Después de esta conferencia, el 18 de julio anotaba él en su Diario: “Escribo a Ávila, pero no puedo hablar, porque no dan conferencias”. Ante aquel nuevo desprendimiento, repitió la breve oración en la que gustaba resumir en aquellos días toda su vida íntima y todas las enseñanzas que impartía: Fiat, Domine, in me, de me, per me, circa me et circa omnia, nunc et in aeternum”. “El texto de la invocación nos lo había dado a varias, copiado de su puño y letra y con la recomendación de que lo recitáramos con frecuencia como oración de entrega” declara María Josefa Segovia.
Después de la marcha a Ávila de María Josefa Segovia, la Casa de Alameda de Madrid se fue quedando cada vez más silenciosa y desierta. Don Pedro Poveda, que había orado y hecho orar para que en la Obra hubiera mártires, tuvo sin embargo, un cuidado exquisito de que no hubiera ninguna víctima causada por la imprudencia. En la segunda mitad de julio deberían hacer Ejercicios Espirituales las teresianas reunidas en Madrid. Para aquella deseada ocasión, tenía escritos algunos pensamientos, que son un precioso testimonio de las disposiciones de su espíritu. “Conviene ahora más que nunca estudiar la vida de los primeros cristianos para imitarlos…”.
Aquellos amables cenáculos de espiritualidad en torno al Padre Poveda, ya no volverían a tenerse con él. Las pocas que aún quedaban en la calle Alameda lo presentían. Para las que vivían con sus familiares, y para las demás esparcidas por la capital, era un sufrimiento grandísimo el saber que estaba tan cerca, tan expuesto, momento por momento, a toda clase de peligros y no poder visitarle. Conocían su cansancio y el quebranto de sus fuerzas físicas.

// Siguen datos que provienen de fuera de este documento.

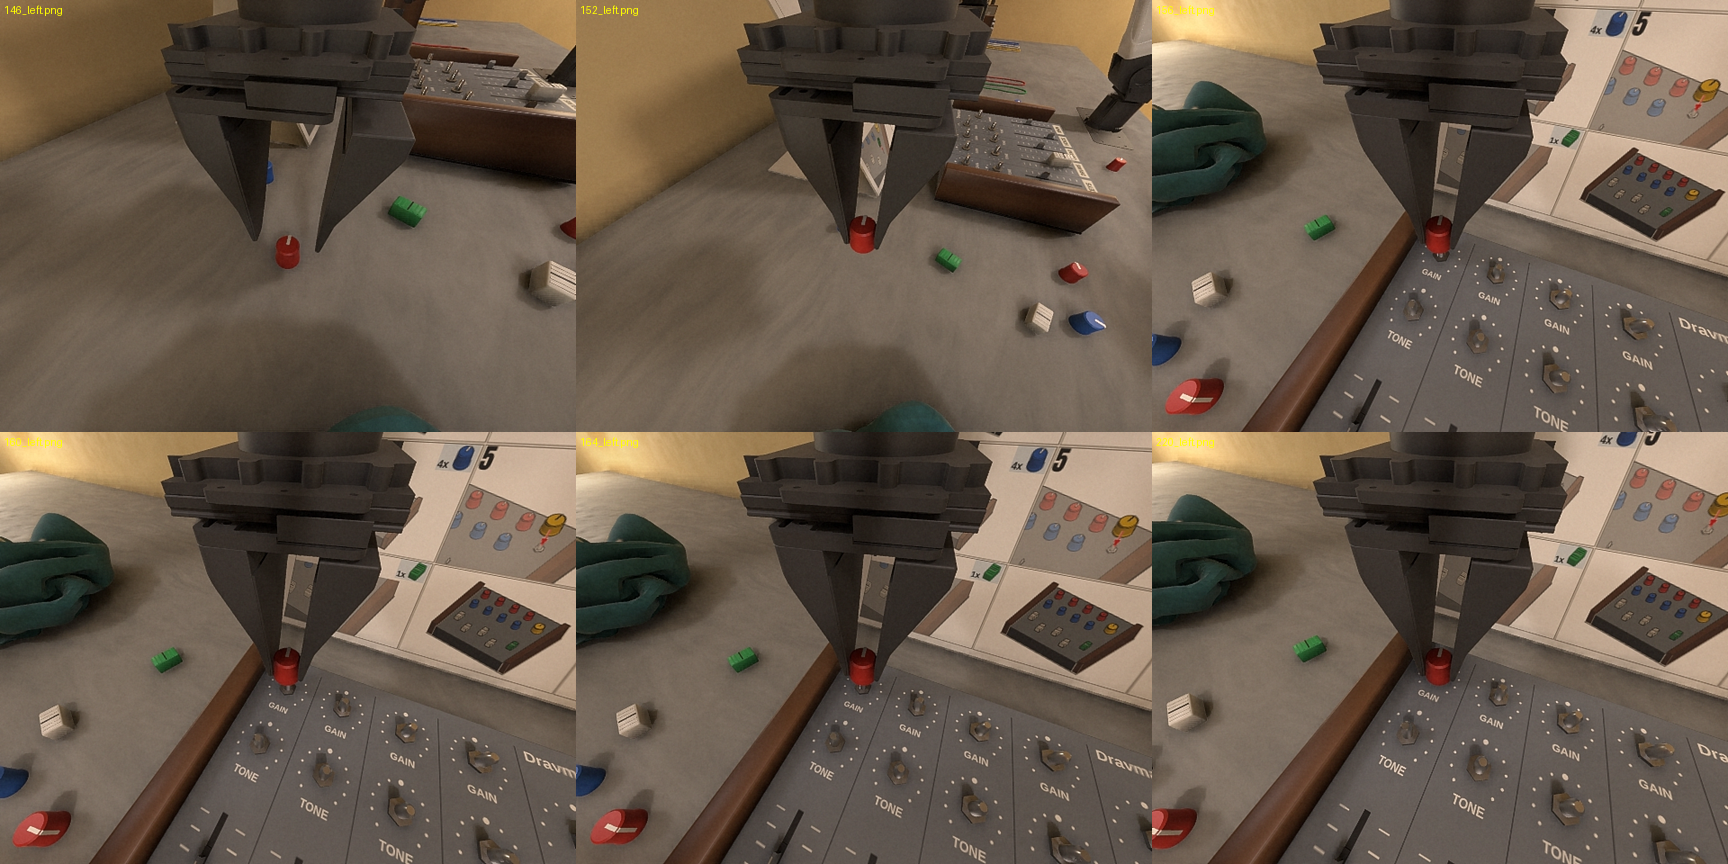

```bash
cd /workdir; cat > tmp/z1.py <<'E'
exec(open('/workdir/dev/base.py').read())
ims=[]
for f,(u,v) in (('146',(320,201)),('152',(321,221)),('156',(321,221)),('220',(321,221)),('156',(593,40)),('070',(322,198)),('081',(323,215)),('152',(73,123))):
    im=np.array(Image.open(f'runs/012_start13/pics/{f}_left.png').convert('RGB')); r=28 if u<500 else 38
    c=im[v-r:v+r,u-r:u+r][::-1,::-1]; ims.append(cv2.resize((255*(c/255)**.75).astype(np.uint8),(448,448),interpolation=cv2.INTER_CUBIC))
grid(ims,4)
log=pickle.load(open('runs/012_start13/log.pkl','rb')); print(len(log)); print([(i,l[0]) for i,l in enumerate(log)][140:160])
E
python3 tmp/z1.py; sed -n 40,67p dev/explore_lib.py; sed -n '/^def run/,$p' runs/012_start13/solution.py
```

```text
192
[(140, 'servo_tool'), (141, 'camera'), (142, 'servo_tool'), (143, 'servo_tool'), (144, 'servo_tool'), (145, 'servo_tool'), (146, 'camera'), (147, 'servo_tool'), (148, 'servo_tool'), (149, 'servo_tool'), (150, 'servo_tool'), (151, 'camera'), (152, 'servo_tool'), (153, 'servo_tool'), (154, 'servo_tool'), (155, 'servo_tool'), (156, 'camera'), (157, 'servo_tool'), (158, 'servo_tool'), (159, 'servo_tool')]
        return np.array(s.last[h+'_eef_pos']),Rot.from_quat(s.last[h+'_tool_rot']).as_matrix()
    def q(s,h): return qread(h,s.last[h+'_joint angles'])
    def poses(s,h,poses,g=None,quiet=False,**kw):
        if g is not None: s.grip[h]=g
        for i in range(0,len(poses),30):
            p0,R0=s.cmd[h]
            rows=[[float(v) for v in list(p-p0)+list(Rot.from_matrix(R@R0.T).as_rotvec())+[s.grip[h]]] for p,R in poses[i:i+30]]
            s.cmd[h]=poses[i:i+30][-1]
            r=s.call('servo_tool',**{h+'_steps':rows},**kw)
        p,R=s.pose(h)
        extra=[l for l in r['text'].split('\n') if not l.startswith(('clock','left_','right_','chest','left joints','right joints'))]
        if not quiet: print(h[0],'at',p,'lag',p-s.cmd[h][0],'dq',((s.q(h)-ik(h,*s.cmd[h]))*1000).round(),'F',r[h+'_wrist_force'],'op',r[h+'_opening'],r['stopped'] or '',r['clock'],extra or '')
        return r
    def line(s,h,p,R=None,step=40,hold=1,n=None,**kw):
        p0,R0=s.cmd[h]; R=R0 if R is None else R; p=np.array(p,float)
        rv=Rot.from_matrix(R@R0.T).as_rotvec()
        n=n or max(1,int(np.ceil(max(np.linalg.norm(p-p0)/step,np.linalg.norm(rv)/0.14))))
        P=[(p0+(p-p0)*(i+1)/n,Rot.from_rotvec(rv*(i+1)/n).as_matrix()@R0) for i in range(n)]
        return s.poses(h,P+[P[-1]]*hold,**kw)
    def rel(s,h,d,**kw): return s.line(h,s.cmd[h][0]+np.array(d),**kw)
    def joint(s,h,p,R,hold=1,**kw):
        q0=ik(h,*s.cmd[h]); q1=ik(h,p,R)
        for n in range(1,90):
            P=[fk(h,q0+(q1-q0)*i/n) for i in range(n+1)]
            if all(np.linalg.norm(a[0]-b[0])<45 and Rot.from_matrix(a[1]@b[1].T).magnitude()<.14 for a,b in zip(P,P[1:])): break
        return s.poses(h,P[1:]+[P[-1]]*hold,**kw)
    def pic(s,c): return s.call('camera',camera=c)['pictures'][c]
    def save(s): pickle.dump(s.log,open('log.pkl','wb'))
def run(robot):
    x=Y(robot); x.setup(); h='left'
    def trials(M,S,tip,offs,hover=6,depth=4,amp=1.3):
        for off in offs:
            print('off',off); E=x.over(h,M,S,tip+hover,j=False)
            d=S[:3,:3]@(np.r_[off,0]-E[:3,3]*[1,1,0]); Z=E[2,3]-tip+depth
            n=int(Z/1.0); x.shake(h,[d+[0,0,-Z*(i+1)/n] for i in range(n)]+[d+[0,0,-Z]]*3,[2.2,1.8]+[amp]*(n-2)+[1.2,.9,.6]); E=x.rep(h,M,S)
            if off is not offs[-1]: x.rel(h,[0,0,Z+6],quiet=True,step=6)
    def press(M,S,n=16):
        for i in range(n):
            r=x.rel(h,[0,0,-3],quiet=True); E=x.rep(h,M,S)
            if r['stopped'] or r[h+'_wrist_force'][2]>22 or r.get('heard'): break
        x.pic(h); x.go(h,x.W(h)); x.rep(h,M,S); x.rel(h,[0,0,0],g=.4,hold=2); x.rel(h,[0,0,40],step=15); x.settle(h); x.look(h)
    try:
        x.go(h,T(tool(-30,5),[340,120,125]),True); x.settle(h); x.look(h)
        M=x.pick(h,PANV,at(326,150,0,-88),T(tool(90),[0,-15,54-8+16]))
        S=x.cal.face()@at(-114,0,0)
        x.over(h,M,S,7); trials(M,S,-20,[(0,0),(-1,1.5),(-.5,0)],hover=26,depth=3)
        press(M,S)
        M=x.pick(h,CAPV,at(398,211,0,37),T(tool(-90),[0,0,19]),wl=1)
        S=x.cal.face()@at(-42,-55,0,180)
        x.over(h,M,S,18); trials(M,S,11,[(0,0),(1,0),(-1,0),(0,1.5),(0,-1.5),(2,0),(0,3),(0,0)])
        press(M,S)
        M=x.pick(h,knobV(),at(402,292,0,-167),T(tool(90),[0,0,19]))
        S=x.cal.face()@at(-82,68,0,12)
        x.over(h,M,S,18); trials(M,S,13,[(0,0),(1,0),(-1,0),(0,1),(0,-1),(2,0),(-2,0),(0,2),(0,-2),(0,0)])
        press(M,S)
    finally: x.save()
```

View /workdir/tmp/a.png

La víctima, que tantas veces se había ofrecido en espíritu, estaba ya preparada para el sacrificio supremo. Lo había pedido y deseado desde hacía muchos años. Ahora tenía la impresión de que iba a realizarse la inmolación total. Precisamente, un años antes, durante la última visita del padre Agustín Gemelli “con mucho candor y con mucha sencillez me dijo que si fuera necesario derramar la sangre por la Iglesia estaba dispuesto a hacerlo, no solo con ánimo resignado, sino gozoso, pues no temía nada respecto de sí mismo y estaba seguro de que la Providencia de Dios salvaría su obra” (Proceso Informativo Diocesano declaraciones de A. Gemelli, folio 395). La había confiado a la protección divina, a su Rey Crucificado, a la Reina de los Mártires, a los Ángeles Custodios, a las vírgenes Cecilia e Inés, a los santos más fervorosamente invocados por él. Sentía que la dejaba en buenas manos: “tuyas eran y Tú me las diste… -escribe refiriéndose a sus colaboradoras-. Ahora saben que todo cuanto me diste viene de Ti; porque yo les he comunicado las palabras que Tú me diste… No te pido que las saques del mundo, sino que las preserves del mal… Ellas no son del mundo… santifícalas en la verdad; tu palabra es verdad…”. Uno de los temas sobre los que más había insistido en sus últimas conversaciones era este: “La Institución es Obra de Dios”, “cada una debe sentir sobre sí, la responsabilidad de que se realice la Obra de Dios”.
Los días que corren entre el 18 y el 28 de julio, no son más que una intensa vigilia, una preparación más inmediata para el martirio, actuada de hora en hora, con el ansia creciente de su fiat. En la tarde del 20, después de una jornada de disparos en la calle, de víctimas y de espera angustiosa, escribió en las notas de su Diario: “Celebro en casa por España. No salgo. Día amargo. Consumí a las 6 de la tarde. Sin noticias de Ávila y sin poder comunicar. Fiat Voluntas Tua”… Se pasaba la mayor parte del tiempo en la capilla, junto al Sagrario. “Celebraba todos los días la Santa Misa muy temprano” (declaraciones de M.D. Astudillo, folio 299). No tuvo otra ocupación: orar, ofrecerse, esperar.